Of course, delay also has many more subtle uses in a mix, particularly when used in conjunction with other effects – reverb, distortion, pitch modulation etc. Delay also comes in a variety of different flavours depending on which technology is used to create the repeats. So, in case you ever wondered why vintage delay units are so desirable, and why we would want to model them in modern plugins, read the brief history below. You might then see the Top 10 Delays below that in a different light…

Delay: A Quick Pocket History

Tape delay: Prominent during the late ’50s through the ’60s. The principle behind a tape delay is pretty simple. Inside the large casing there’s an intricately coiled tape loop that can run uninterrupted through the machine (i.e. it’s not a reel, but is free flowing). On the front of the machine the tape runs through several recording and playback heads (or ‘taps’)., and the delay times are created and adjusted by physically moving the heads forward or backward. For instance, by increasing the distance between the record and playback heads, the delay time would increase accordingly.

Because of the essentially mechanical nature of the processing, there is always a certain amount of “wow” and “flutter” (read incidental, uncontrolled modulation of the sound) as the tape loop goes around. But before you write off tape delay as being unpredictable and old fashioned, you should know that it is precisely this organic, ‘musical’ effect on sounds that makes tape delay so revered even today. The aural results of these small mechanical variations range from subtle random phasing to flanging and chorus-type effects, and it is these tiny imperfections that can bring the sort of life to effected material that straight digital delays simply cannot recreate (unless they are modelled on vintage delay algorithms, more of which later).

One particular model, the Roland RE-201 Space Echo, has become a staple in pretty much every forward-thinking studio of the 70’s and far beyond, much loved by everyone from Lee ‘Scratch’ Perry, King Tubby and the other dub innovators, to Pink Floyd, Brian Eno, The Clash and, famously, Radiohead.

Analogue delay: Analogue delays were introduced in the ‘70s as a more practical, cost-effective, and easily transportable alternative to tape delay units.
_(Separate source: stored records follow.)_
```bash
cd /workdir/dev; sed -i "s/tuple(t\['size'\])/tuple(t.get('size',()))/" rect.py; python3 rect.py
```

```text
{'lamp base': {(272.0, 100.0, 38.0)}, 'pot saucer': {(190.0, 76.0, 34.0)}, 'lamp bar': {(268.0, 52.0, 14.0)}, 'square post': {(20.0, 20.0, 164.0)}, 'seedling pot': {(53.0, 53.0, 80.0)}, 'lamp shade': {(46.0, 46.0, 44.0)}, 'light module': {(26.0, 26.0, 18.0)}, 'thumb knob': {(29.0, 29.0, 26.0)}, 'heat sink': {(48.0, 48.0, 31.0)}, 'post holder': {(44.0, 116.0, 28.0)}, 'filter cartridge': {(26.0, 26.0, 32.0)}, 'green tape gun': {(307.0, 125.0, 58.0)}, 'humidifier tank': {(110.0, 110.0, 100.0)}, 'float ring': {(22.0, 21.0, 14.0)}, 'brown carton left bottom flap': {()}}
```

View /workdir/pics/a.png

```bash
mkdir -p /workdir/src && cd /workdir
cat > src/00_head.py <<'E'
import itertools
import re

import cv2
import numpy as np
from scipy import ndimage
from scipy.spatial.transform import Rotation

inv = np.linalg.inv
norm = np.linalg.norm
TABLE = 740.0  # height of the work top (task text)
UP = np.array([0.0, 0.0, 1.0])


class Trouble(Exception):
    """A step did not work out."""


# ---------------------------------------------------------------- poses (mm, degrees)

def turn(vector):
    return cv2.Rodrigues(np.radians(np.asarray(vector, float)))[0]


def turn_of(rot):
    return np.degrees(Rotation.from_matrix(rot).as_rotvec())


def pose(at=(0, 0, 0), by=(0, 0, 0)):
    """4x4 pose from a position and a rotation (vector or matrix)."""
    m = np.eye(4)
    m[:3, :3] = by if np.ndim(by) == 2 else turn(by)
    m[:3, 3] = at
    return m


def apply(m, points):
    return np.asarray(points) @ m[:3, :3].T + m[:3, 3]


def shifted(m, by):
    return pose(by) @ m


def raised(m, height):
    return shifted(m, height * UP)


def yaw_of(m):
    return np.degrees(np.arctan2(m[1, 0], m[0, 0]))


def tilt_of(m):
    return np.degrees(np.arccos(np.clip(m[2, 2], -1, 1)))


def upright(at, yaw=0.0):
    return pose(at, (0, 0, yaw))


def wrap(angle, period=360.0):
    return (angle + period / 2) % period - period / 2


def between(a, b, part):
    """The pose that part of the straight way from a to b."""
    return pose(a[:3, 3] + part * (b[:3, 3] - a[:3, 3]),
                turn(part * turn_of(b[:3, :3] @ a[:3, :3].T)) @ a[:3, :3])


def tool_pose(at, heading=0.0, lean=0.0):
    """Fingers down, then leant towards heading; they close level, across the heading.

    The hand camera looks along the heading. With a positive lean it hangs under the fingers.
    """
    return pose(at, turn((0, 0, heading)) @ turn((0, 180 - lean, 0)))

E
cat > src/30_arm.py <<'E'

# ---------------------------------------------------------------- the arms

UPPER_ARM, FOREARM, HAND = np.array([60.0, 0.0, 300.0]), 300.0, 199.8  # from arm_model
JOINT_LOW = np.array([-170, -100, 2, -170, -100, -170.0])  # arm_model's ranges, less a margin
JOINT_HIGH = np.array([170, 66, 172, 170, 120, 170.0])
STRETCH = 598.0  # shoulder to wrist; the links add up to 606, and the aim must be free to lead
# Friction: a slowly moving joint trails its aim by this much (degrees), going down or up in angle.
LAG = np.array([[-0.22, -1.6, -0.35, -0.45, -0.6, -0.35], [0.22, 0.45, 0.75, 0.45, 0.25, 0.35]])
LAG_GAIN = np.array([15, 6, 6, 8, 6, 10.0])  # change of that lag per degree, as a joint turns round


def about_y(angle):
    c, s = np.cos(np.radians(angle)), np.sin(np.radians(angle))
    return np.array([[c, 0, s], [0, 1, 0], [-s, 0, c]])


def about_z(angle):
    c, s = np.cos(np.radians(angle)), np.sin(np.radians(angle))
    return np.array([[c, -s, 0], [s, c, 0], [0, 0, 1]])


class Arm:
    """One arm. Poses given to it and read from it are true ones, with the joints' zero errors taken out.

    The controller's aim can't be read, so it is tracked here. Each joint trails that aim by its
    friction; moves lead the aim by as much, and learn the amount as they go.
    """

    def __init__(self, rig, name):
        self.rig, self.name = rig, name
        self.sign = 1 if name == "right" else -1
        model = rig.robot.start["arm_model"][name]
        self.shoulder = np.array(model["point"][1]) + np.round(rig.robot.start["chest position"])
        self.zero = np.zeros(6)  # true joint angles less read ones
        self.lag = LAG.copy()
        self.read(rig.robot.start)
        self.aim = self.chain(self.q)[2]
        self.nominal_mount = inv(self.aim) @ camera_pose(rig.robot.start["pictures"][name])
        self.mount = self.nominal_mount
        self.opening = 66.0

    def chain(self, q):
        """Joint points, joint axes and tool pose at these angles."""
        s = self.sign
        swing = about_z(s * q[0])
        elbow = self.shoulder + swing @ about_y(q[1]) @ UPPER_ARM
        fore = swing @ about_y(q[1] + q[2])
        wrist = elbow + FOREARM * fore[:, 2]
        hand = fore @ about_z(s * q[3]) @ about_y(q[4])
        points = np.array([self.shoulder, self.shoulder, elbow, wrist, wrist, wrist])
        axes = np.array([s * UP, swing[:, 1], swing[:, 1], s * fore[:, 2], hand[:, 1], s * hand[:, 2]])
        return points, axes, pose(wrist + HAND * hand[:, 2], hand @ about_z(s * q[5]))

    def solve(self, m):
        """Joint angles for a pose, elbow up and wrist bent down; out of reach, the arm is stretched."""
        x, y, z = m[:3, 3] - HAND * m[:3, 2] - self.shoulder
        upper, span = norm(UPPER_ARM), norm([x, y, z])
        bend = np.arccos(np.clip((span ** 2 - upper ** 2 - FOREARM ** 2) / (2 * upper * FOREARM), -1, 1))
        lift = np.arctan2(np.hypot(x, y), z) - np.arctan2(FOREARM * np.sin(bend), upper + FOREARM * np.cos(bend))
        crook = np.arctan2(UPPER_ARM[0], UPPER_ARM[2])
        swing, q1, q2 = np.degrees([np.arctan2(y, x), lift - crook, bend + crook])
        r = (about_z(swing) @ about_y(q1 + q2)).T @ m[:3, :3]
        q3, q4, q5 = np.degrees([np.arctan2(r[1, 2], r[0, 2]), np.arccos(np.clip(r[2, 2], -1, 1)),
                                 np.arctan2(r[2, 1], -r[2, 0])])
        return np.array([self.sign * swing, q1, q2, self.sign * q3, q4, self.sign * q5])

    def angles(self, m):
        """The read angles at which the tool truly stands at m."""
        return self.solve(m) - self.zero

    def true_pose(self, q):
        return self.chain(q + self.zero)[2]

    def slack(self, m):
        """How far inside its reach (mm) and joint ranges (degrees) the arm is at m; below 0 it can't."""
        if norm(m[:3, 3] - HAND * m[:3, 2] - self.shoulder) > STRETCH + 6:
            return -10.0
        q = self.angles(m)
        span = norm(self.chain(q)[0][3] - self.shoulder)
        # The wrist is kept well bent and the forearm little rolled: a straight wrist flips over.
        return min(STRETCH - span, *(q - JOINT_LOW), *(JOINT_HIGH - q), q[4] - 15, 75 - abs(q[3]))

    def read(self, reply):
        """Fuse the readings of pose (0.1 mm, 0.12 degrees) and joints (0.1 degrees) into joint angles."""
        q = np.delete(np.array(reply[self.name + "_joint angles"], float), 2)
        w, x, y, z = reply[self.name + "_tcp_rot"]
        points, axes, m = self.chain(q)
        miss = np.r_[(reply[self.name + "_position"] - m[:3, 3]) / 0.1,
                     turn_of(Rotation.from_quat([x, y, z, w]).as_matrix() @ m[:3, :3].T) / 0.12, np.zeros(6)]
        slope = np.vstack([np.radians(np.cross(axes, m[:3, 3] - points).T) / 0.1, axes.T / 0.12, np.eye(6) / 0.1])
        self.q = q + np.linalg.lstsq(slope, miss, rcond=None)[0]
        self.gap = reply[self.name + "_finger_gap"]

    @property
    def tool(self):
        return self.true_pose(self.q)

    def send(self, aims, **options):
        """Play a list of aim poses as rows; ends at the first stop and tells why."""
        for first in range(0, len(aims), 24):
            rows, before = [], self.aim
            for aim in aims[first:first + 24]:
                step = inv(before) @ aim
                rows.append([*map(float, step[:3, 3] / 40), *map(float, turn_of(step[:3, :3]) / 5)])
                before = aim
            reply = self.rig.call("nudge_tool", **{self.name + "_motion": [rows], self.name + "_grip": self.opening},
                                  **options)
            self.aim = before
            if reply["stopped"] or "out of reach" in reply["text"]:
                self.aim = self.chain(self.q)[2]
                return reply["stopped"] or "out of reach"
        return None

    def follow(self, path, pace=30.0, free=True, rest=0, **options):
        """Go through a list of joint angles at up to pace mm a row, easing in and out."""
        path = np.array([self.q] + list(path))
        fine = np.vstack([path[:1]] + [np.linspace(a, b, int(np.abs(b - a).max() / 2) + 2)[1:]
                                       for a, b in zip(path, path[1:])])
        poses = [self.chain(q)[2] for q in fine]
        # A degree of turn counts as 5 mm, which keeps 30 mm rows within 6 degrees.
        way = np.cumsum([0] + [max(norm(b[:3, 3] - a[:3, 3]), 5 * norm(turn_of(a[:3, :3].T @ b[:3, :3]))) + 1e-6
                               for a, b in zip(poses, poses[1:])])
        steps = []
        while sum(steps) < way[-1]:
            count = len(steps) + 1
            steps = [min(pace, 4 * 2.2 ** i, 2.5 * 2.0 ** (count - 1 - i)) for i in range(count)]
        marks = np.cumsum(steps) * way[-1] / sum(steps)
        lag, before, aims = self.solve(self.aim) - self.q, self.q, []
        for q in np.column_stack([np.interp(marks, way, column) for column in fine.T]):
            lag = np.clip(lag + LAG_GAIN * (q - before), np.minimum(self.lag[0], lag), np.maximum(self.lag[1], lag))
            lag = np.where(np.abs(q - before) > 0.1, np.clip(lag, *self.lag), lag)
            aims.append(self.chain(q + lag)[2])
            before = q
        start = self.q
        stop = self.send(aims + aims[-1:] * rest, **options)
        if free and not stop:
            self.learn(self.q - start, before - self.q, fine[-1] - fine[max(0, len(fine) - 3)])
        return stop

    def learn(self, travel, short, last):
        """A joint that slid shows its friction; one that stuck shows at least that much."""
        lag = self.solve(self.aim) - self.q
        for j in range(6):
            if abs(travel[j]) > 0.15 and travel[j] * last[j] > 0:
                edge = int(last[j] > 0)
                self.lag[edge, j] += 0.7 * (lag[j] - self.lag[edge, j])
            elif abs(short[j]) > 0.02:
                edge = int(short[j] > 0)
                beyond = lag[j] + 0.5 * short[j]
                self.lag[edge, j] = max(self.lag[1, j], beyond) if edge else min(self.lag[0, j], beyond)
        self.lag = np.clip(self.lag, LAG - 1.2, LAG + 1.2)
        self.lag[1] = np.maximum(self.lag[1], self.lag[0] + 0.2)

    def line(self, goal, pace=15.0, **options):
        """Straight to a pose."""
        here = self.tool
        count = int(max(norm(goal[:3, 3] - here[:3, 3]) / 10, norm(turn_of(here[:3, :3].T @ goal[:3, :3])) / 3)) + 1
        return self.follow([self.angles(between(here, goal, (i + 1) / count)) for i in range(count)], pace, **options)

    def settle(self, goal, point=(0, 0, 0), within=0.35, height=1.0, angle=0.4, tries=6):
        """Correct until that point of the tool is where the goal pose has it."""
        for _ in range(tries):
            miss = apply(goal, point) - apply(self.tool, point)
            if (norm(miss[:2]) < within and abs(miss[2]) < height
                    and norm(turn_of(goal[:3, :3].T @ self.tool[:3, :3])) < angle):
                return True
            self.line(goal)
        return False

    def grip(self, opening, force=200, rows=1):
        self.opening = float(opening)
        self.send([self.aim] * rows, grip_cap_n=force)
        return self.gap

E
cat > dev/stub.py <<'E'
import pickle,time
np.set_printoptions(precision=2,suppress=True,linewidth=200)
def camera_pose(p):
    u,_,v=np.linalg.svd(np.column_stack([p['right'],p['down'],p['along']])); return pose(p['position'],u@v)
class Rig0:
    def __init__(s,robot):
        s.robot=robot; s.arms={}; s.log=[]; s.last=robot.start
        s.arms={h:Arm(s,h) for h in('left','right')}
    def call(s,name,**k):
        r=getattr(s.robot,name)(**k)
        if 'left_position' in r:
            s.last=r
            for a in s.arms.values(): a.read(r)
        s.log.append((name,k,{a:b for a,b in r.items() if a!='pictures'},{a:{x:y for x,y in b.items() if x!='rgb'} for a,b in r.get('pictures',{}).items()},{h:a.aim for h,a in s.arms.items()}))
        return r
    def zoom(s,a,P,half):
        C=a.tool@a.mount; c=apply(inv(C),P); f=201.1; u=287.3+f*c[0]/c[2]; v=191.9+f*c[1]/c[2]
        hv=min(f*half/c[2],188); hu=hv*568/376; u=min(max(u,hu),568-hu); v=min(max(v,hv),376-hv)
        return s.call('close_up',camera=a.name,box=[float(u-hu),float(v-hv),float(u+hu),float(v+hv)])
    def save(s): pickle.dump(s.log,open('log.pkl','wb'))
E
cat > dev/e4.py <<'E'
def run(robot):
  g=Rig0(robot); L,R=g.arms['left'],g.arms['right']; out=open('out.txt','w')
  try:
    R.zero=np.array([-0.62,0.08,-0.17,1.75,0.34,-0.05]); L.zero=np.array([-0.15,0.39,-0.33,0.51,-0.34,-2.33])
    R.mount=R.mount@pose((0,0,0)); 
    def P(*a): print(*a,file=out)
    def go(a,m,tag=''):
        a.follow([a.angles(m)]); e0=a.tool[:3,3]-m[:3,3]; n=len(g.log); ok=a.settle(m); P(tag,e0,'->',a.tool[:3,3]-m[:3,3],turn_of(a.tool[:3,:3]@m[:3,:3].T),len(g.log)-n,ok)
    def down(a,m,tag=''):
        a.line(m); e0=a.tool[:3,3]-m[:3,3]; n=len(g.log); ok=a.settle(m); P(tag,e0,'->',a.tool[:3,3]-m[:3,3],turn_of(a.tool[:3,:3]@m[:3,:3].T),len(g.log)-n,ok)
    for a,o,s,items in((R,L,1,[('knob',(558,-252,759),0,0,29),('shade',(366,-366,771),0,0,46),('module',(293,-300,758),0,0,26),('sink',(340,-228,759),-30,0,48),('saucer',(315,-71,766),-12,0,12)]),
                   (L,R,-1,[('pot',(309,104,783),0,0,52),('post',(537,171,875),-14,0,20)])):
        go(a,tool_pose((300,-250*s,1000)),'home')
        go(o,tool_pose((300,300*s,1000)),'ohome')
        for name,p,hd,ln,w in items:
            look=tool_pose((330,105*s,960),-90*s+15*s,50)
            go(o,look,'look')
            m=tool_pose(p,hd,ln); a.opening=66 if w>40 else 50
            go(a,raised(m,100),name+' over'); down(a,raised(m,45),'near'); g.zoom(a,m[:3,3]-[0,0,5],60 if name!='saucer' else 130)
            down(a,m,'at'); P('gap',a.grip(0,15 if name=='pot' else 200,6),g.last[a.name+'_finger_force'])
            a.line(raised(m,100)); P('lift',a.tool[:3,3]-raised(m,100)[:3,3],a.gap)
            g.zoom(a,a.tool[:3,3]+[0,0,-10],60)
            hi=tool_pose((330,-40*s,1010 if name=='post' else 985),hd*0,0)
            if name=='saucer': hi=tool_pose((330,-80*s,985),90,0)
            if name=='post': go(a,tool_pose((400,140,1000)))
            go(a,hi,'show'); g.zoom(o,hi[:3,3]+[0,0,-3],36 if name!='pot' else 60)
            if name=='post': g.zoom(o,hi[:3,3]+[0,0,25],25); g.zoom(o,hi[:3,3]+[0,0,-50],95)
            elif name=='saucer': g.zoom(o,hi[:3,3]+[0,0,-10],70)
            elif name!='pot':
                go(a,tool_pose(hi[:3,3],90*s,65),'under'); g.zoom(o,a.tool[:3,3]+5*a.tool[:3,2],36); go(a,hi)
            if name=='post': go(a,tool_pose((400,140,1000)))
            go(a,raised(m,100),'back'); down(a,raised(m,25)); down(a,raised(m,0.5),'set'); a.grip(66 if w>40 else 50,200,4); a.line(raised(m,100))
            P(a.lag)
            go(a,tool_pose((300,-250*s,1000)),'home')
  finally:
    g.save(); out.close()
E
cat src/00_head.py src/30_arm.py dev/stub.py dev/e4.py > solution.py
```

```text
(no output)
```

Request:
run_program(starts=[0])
However, analogue delays didn’t really sound like tape delays. The output of the delay is much more ‘lo-fi’, especially as delay time is increased – the delays tend to quickly degrade over time (unlike tape delays, which were closer copies of the original sound). This was generally considered a downside at the time, and when ‘perfect’ digital delay appeared in the 80’s, many people ditched their analogue delay units. But since then, as with tape delay, analogue has found its place in the musicians toolbox, because of those ‘limitations’ that turned out to be defining characteristics.

Some classic examples of analogue delay units and guitar pedals are the Electro-Harmonix Memory Man, Boss DM-2 and DM-100 models, and the modern-but-rare Moog Moogerfooger MF104 series.

Digital delay: With the advent of digital delay units in the ‘80s, delay times and fidelity were no longer issues. Now, some people say digital delays are cold and lifeless in comparison with tape and analogue types, but the thing to remember here is that every tool has it’s own characteristics, strengths and weaknesses, and digital delay is no different. For more electronic or dance styles where hyper-accurate tempo-sync’ed delay’s are important, digital accuracy is great. And with huge delay times and great sound quality, digital delay can be inserted into a large string of other effects, leading to that many more creative options, without suffering quality loss.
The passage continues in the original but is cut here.